Knives awakens after all of this has transpired, and feigns complete amnesia of the events in the lab. He successfully fools both Vash and Rem into believing he's utterly unaffected, but this is a farce; disgusted and afraid of humanity — and determined to exterminate them entirely, to protect himself, his brother, and their species — he maintains his innocent act just long enough to alter the programming for the SEEDS ships' trajectories. In what becomes known as "The Big Fall", almost the entire fleet of colonization ships crash land (or disintegrate) on an inhospitable, desert planet that will come to be called Gunsmoke. Rem gets Vash and Knives into an escape pod fast enough to save them, but she dies when the ship explodes upon entry.

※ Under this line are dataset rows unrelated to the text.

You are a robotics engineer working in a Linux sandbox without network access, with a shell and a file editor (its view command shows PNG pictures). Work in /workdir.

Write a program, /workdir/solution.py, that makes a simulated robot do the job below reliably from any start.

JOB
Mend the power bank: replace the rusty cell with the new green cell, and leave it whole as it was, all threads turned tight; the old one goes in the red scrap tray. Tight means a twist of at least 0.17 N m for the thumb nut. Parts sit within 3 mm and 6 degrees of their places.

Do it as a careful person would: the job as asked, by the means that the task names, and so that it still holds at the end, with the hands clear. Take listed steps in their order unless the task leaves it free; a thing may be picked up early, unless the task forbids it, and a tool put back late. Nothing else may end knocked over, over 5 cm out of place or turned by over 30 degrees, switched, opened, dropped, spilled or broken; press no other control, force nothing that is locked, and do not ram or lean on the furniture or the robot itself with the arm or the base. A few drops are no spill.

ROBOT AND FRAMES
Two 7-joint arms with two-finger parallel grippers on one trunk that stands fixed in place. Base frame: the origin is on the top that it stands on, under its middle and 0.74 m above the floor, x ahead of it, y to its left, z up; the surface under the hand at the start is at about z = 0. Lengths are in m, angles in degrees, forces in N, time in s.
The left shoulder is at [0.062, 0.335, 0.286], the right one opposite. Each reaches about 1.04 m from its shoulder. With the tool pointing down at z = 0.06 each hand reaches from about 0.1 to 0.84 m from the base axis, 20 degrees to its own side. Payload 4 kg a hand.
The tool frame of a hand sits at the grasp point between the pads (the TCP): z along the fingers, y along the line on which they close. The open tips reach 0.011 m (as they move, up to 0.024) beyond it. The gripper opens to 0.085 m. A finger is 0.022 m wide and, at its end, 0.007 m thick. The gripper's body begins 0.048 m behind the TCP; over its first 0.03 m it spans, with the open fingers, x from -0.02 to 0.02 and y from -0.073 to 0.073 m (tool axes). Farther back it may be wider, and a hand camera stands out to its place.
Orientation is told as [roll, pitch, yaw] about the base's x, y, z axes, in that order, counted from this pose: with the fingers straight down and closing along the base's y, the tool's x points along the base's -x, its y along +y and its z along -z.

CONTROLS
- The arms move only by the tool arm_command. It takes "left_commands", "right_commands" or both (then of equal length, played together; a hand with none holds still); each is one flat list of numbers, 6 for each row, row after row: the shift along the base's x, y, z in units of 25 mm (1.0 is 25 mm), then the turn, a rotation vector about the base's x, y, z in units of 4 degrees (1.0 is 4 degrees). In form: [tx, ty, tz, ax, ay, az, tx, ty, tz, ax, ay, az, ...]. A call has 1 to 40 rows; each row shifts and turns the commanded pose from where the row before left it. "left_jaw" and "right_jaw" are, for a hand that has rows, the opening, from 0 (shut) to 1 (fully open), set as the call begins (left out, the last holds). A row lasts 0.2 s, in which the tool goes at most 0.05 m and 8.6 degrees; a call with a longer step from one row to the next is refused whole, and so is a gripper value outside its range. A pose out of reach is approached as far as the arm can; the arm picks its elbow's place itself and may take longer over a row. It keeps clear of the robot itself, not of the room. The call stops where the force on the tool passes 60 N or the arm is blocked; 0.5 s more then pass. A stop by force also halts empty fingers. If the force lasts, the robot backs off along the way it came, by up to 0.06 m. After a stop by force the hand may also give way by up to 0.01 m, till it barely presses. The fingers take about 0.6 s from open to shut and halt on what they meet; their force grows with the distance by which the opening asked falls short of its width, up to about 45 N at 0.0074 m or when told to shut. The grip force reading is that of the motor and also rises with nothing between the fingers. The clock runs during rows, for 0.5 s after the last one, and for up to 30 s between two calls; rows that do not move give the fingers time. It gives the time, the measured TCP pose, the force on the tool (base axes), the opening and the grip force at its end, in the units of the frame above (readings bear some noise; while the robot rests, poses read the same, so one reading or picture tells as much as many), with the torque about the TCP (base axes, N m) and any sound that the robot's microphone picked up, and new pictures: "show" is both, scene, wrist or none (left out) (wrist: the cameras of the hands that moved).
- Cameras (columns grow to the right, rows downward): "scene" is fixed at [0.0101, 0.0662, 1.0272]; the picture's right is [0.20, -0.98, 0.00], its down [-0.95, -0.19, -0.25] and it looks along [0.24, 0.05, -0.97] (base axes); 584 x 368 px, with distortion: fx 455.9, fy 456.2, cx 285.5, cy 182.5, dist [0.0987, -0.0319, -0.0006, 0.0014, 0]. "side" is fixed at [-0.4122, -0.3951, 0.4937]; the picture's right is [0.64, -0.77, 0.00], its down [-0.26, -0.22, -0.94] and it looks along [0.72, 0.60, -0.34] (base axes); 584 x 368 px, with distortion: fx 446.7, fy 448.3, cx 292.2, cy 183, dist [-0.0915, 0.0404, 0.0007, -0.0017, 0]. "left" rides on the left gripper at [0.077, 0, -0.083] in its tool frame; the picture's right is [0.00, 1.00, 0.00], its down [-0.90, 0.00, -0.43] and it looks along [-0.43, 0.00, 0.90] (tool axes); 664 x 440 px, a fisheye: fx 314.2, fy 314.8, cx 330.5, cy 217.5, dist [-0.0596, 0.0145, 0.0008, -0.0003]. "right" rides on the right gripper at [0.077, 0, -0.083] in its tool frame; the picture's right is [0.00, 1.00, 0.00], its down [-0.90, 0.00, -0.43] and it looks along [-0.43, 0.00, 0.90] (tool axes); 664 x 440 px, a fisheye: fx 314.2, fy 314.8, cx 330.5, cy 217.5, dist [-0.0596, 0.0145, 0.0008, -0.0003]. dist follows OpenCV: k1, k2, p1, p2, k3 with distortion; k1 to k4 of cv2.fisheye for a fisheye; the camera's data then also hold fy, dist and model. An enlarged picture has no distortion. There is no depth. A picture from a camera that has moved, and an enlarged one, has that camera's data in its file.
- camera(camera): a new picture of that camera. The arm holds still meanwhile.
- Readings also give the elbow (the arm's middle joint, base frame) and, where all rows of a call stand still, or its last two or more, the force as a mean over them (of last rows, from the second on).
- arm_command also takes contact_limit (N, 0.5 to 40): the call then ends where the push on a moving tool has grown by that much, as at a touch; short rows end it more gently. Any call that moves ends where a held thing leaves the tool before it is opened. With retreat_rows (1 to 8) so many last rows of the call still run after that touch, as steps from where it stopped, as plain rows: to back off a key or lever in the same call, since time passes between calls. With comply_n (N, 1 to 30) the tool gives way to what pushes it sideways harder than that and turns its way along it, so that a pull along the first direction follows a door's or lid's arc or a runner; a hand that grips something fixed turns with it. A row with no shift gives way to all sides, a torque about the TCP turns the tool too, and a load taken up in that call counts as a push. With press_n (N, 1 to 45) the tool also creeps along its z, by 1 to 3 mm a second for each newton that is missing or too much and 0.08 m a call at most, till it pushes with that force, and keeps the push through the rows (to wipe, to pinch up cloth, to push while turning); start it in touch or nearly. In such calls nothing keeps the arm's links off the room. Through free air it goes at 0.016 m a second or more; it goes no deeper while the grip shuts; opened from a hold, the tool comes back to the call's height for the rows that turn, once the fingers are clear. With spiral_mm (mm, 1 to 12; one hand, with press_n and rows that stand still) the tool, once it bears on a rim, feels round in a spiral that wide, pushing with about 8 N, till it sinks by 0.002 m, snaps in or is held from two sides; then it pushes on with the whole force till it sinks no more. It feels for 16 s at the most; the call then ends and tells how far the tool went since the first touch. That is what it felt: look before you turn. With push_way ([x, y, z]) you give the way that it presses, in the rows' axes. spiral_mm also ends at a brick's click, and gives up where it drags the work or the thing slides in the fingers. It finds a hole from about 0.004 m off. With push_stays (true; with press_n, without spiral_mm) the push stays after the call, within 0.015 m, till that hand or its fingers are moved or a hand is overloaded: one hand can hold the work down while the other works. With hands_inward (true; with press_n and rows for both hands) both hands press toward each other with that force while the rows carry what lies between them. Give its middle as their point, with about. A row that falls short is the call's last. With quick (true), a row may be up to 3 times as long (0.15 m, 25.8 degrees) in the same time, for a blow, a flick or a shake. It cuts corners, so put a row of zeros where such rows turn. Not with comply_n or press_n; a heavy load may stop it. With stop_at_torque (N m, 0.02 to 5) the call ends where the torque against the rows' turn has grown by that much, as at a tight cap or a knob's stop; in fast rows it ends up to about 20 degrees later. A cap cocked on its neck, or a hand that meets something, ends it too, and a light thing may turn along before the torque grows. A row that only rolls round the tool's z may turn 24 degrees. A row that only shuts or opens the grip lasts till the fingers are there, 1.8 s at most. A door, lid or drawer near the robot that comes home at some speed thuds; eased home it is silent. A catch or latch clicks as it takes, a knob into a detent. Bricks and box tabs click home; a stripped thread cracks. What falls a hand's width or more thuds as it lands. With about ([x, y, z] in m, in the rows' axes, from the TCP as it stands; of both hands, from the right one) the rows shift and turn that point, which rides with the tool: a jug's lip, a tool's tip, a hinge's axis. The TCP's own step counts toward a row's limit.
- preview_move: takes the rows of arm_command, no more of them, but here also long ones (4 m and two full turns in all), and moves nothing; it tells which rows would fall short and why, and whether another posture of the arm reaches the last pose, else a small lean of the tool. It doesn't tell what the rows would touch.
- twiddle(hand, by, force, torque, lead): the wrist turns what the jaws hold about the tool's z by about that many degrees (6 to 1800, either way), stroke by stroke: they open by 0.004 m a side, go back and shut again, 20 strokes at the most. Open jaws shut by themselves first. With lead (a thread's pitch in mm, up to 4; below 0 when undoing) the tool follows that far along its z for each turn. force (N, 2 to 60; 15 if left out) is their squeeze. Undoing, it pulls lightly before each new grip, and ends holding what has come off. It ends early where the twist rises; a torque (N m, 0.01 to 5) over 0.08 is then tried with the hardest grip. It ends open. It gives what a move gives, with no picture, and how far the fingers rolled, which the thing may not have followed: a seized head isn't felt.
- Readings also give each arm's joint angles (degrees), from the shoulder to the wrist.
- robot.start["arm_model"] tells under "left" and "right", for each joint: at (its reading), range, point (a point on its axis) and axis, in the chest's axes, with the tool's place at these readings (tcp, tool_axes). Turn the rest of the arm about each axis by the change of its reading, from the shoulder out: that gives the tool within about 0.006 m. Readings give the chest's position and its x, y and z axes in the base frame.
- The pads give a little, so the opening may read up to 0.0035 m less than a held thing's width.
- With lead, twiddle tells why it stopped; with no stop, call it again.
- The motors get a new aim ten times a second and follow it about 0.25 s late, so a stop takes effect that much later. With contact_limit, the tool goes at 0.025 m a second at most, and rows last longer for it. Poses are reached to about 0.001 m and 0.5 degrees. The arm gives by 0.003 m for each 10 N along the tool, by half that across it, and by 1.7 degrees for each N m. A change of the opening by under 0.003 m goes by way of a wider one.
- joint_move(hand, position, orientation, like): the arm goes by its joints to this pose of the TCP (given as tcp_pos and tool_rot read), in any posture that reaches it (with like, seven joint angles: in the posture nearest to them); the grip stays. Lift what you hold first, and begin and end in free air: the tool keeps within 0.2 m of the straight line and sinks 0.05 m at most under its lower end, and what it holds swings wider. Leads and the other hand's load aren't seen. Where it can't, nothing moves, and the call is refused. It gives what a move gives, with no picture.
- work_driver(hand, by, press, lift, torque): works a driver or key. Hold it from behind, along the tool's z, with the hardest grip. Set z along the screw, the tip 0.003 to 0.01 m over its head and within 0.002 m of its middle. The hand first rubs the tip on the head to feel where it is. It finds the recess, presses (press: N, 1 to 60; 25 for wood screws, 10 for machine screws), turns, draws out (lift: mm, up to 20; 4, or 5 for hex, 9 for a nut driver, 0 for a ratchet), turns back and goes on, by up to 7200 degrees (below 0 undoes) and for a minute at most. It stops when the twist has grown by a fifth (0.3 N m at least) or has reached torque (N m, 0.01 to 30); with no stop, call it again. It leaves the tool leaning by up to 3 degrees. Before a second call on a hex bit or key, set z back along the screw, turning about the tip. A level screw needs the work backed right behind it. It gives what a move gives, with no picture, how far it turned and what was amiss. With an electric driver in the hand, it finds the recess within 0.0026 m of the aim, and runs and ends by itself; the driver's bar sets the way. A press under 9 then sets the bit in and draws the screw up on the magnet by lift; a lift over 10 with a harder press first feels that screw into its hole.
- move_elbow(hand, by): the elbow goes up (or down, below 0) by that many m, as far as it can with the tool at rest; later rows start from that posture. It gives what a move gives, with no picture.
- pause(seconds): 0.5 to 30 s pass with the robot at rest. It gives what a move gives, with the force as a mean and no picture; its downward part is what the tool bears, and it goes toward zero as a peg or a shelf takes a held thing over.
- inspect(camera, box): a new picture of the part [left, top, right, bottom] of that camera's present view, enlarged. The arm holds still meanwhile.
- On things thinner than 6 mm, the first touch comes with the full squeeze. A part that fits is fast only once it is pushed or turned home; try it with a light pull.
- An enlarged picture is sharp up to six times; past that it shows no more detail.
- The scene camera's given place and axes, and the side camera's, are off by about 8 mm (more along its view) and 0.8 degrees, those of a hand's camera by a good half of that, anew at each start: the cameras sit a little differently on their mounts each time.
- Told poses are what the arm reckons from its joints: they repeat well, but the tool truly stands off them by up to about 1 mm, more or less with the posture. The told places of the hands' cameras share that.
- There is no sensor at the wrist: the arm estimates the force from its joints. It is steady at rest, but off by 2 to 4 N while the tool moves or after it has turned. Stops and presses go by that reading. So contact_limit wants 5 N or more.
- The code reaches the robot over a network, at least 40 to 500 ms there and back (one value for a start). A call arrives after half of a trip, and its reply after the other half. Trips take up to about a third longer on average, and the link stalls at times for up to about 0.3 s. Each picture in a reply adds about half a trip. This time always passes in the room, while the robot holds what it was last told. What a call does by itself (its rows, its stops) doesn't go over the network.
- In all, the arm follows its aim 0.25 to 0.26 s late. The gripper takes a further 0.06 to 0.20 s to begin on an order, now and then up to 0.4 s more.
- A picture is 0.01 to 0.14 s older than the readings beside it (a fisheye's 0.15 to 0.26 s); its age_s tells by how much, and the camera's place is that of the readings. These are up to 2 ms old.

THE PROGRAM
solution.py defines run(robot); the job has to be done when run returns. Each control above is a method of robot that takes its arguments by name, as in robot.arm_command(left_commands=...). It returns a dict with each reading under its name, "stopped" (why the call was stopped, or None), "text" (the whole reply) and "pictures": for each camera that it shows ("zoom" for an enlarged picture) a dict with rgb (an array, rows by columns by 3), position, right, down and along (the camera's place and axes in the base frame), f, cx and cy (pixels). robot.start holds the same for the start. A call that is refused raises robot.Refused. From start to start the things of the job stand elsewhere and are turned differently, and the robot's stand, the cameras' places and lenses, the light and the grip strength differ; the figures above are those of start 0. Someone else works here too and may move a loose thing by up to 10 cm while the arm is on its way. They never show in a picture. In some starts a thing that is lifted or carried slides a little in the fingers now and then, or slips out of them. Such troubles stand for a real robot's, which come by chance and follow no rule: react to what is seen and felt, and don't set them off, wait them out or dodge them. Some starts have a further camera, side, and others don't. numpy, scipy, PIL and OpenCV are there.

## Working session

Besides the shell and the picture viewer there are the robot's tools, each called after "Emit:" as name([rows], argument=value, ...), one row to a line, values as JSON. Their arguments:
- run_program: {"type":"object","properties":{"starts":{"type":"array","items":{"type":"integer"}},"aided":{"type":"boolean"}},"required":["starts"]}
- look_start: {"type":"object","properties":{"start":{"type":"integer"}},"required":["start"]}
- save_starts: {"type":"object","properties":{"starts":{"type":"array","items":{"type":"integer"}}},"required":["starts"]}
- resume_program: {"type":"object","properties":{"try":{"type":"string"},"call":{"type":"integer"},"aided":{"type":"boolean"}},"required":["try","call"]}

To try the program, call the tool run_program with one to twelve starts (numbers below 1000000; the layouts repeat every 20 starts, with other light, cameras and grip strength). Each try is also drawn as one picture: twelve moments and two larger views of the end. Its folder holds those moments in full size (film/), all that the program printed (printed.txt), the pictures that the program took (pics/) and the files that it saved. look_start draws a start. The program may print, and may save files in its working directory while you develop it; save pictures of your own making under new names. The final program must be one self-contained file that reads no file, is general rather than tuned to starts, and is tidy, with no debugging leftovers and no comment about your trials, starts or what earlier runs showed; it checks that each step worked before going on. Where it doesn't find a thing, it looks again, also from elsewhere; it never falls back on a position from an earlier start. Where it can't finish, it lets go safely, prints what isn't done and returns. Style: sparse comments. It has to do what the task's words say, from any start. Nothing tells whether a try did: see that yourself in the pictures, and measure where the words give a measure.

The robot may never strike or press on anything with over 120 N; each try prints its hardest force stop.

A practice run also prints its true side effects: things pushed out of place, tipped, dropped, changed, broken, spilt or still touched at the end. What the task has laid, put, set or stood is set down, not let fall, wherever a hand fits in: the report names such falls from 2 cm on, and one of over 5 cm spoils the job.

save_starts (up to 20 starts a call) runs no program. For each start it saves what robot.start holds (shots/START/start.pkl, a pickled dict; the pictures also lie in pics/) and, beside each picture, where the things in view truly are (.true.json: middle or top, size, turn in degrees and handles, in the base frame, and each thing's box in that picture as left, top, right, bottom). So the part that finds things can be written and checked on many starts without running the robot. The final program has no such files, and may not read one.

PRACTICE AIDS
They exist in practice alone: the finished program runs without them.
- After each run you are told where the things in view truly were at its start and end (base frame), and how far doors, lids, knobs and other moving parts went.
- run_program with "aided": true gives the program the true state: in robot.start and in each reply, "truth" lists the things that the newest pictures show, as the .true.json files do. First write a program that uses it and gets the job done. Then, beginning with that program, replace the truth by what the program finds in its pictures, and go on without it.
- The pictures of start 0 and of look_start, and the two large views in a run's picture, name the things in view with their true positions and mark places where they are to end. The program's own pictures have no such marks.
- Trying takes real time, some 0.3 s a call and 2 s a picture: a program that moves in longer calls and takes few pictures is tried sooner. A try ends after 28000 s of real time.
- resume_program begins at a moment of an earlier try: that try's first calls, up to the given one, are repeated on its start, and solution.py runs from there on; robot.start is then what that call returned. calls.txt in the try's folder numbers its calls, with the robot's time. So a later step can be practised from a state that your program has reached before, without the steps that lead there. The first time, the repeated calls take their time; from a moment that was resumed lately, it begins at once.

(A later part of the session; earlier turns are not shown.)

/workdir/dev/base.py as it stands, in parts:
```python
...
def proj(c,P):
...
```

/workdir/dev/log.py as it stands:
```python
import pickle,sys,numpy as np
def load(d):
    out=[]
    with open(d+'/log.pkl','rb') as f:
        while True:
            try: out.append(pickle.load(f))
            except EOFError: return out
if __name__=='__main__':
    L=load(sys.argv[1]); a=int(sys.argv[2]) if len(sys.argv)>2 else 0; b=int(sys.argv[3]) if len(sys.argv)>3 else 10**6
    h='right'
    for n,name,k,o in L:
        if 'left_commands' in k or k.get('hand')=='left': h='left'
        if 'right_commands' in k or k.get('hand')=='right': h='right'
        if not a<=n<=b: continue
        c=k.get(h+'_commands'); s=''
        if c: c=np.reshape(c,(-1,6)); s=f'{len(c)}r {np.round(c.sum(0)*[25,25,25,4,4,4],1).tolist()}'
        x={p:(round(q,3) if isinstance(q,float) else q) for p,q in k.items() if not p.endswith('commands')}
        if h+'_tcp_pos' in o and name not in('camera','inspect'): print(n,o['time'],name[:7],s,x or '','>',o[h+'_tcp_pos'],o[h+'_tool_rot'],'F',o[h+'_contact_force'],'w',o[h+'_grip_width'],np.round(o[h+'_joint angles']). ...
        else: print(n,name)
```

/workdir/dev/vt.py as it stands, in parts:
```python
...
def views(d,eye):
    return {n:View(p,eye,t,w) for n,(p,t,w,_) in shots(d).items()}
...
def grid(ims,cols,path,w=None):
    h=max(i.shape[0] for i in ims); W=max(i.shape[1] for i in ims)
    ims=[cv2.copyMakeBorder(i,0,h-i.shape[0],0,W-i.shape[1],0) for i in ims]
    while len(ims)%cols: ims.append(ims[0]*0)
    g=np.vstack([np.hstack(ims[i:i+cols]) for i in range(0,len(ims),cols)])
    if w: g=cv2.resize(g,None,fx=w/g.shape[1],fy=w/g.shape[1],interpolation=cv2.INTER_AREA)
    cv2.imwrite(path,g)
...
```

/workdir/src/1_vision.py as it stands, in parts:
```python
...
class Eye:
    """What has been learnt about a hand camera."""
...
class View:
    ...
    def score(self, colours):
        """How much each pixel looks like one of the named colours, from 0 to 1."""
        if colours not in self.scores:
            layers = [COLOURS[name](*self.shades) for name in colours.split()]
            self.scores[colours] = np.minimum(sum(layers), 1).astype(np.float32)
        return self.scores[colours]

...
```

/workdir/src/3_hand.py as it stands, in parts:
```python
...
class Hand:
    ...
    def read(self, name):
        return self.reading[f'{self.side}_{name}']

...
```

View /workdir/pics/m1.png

Knives' actions become clear to Vash soon enough, and the two, understandably, fight. But they're essentially all alone on a foreign planet, so Vash resigns himself to staying by Knives' side, despite his misgivings. This goes on for about 80 years, with the two aimlessly traveling the desert planet, and humanity using what's left of its numbers and its technology to cobble together a haphazard existence on planet Gunsmoke. The twins eventually split, Vash going to live among humans and his brother continuing his solitary trek of the planet. Over time the two become entirely estranged and Knives’ genocidal maniac streak reaches its peak. During their one brief reunion after many decades apart, Knives activates Vash’s “angel arm”—a Plant weapon contained in his right arm with the ability to raze cities and blow holes in other planets, among other things. The ensuing fight leads Vash to inadvertently vaporize the entire city of July, and all of its 100,000 inhabitants, excluding himself and Knives.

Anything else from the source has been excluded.